そのとき、パパが帰宅した。たしか今日は5年ぶりに知り合いに会うと言っていた。
「パパ、おかえり。なにかいいことあったの? 顔がにやけてるよ」
パパの心のなかは手に取るようにわかる。うれしいときはうれしい顔、怒っているときは怒っている顔。「オレは顔と心が直結しているんだ」がパパの口癖だ。

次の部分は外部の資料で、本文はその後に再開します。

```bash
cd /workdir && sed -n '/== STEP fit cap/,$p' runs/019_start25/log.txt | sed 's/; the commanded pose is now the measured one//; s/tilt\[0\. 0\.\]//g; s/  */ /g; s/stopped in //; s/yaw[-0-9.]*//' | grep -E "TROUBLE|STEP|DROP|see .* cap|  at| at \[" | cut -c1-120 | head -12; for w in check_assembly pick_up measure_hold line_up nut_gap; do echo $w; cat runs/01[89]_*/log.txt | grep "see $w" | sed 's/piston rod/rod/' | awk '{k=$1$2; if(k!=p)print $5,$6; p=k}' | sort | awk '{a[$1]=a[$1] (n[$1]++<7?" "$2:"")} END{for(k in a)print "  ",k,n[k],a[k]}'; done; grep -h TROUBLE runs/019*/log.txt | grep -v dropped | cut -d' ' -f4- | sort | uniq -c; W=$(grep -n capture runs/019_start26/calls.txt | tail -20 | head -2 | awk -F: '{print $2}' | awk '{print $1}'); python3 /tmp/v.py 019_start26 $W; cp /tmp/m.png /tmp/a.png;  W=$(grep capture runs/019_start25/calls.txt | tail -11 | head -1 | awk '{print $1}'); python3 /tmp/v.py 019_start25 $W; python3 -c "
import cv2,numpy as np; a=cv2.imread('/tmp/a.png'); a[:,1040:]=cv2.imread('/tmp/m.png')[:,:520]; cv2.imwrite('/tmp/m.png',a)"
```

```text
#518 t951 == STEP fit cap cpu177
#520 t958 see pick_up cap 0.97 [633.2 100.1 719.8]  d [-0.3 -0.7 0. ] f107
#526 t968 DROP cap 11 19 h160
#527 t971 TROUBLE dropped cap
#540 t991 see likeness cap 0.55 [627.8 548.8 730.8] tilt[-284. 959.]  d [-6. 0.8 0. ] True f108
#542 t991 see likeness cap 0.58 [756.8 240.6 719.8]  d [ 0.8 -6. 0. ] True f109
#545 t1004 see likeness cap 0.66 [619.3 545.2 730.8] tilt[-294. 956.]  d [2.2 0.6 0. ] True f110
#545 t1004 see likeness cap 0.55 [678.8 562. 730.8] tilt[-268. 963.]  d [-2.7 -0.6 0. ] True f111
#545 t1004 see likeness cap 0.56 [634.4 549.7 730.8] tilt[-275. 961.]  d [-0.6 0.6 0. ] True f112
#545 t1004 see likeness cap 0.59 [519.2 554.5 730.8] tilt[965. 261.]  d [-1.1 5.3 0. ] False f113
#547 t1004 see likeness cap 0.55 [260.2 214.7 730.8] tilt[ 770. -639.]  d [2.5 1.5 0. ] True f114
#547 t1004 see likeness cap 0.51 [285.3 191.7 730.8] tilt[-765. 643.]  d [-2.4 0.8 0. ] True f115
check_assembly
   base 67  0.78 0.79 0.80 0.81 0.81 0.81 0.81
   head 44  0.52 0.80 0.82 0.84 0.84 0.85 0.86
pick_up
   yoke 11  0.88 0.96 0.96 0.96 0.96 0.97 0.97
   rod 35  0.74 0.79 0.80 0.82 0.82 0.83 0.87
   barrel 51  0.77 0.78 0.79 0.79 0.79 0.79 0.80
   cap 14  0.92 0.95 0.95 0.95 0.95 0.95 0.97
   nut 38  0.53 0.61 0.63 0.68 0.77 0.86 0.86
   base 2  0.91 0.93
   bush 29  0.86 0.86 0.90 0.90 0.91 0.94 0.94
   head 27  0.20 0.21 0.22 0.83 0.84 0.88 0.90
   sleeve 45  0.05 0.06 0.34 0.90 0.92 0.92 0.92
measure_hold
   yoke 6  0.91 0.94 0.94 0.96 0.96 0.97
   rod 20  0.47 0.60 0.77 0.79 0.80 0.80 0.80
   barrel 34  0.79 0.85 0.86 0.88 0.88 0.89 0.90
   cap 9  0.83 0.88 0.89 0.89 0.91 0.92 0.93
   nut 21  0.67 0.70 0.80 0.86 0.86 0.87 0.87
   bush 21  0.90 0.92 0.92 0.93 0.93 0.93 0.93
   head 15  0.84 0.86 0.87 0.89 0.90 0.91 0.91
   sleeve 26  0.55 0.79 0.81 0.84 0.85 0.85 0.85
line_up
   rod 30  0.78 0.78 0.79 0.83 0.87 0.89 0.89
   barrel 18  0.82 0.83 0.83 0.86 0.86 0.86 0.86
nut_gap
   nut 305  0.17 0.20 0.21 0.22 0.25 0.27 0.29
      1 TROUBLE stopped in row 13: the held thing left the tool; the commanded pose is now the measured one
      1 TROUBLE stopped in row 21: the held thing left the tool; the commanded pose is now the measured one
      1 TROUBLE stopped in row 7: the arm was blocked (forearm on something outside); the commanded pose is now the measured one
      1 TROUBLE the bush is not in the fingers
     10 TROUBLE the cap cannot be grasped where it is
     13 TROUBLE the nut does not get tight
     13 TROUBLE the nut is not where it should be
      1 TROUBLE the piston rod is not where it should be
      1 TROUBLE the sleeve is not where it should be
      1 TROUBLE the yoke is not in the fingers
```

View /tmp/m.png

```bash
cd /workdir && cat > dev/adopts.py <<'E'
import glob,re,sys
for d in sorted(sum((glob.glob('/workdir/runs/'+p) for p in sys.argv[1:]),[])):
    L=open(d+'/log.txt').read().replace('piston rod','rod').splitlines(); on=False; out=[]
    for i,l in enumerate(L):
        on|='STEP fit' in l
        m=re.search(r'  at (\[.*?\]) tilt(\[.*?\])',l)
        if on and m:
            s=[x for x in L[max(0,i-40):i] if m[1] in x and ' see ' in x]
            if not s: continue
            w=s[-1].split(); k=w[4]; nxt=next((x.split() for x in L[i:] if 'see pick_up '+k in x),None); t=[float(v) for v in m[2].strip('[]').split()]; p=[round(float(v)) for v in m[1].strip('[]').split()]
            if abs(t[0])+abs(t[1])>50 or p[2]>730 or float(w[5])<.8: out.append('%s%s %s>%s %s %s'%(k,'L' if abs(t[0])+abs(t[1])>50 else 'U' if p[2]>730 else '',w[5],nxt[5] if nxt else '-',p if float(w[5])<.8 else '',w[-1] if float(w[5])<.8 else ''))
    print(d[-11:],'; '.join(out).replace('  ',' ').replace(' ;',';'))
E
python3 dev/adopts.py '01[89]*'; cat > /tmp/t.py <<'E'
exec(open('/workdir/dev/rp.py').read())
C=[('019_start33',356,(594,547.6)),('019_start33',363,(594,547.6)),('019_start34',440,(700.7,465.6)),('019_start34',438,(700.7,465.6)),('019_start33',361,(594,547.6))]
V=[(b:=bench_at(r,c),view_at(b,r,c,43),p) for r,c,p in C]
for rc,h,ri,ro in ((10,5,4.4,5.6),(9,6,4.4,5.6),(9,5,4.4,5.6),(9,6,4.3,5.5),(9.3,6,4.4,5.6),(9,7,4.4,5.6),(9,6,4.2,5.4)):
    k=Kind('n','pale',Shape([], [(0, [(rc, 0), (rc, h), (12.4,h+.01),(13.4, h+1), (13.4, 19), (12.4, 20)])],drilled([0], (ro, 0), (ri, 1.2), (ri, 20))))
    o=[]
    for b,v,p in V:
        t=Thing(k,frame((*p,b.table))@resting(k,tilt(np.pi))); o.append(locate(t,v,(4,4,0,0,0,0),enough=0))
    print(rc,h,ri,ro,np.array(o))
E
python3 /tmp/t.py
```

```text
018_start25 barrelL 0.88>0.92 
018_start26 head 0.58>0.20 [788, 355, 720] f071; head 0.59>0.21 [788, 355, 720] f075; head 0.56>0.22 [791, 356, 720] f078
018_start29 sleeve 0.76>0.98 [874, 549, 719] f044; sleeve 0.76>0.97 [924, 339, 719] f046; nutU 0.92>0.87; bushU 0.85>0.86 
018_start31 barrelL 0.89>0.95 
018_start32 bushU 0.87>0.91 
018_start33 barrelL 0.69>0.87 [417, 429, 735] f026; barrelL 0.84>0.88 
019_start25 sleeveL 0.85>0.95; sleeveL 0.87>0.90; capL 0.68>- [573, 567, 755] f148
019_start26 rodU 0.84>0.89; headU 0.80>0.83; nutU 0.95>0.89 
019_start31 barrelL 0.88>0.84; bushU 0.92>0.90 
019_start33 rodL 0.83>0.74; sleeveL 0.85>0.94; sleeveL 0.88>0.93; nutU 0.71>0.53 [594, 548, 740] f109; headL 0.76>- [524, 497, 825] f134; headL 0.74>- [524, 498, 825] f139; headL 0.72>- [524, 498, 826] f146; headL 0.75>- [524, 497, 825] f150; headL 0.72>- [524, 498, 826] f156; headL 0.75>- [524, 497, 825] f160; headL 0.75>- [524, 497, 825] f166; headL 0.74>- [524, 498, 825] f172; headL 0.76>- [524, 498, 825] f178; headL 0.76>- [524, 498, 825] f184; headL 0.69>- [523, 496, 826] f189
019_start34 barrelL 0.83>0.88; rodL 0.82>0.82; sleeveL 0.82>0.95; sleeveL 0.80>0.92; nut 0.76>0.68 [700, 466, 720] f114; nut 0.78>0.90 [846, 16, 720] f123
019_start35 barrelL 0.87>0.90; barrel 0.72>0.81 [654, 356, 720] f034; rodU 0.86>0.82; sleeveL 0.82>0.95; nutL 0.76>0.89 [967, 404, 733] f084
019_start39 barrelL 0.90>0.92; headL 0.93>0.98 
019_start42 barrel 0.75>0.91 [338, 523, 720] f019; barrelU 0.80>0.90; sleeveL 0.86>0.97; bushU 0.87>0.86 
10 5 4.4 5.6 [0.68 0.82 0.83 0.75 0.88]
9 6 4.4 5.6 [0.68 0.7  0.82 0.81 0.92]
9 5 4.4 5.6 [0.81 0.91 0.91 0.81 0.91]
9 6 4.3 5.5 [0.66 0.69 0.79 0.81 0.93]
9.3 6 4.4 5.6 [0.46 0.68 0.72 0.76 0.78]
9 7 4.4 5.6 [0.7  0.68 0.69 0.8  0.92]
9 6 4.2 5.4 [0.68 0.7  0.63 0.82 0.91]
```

「今日会ったヤツがさ、おもしろいんだよ。しばらく会わないうちに、いろんなことを始めてる。そういう点じゃ、オレも同じだけどな」
「会うの、5年ぶりって言ってたよね」
「あ? 7年ぶりだったかもしれないな」
「その間、会いたいと思わなかったの?」
「遠くにいるしな。それに、ほんとうの友だちならそう頻繁に会う必要はないだろ」
みゆは、電話で相談されたことをかいつまんでパパに説明した。
「やみくもに人とつながろうとするヤツがアホなんだよ。アホと関わるとアホがうつるから気をつけなさい」
パパはそう言ったあと、片足ケンケンをしながら自分の部屋へ向かって行く。途中、ふらふらとよろけそうになったところでみゆとうーにゃんは顔を見合わせて笑った。